In the meantime, the family spoke with several coordinators about where to go for the enlistment process, but they simply pointed to one another, and no one seemed to know the exact place to get this done.
“Is this our responsibility? If the government requires verification, they should direct us to a specific location. Many families of martyrs like us are in the same situation; they also don’t know where to turn. Many bodies have disappeared or been burned to ashes. How will they be enlisted? This independence was earned at the cost of their lives — do their lives hold no value? Will they receive no recognition?” asked Mim.
According to Mim, Rabby was a second-semester student at Shariatpur Polytechnic Institute.
Rabby’s father, Md Miraz Talukder, a van driver by profession, lives hand to mouth. His mother, Asma Begum, teaches Arabic to students, while Mim manages daily expenses through private tutoring and sent money to Rabby to cover his living costs at the mess.
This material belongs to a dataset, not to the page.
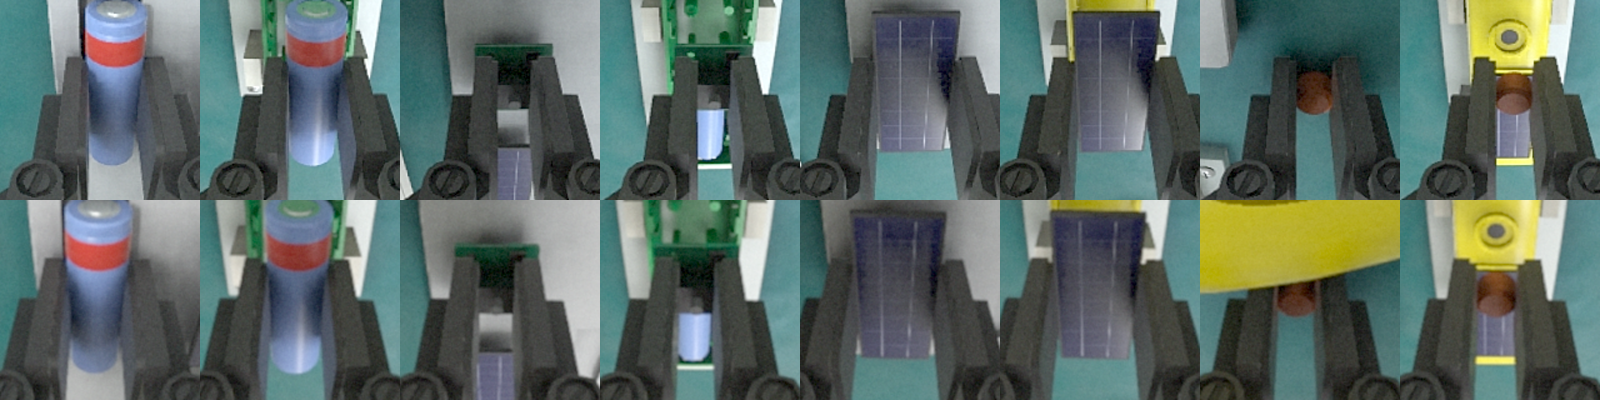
“When I found out he had joined the protest in Shariatpur, we brought him back to Sayedabad, where we live. He had even been hit by a rubber bullet on July 19 at Shahbagh,” said Mim.
“By the end of July, when many students were losing their lives and social media was flooded with images and videos of injured or dead students and civilians, he refused to stay home, despite our pleas.”
“On August 4, while we were at tuition, he somehow managed to unlock the door and leave. After that, I couldn’t reach him by phone.
“In our last conversation on August 3, he said, ‘You’re worrying about me? What about Mugdha Bhai or Abu Sayed Bhai? They’re already martyrs. If I die, I’ll be one too.’ He did become a martyr, but hasn’t received that recognition yet.”
On September 25, the sisters managed to meet with Information Adviser Md Nahid Islam alongside the family members of another victim — Miraj Hossain.
The adviser assured all martyrs and injured individuals will be included in the official list.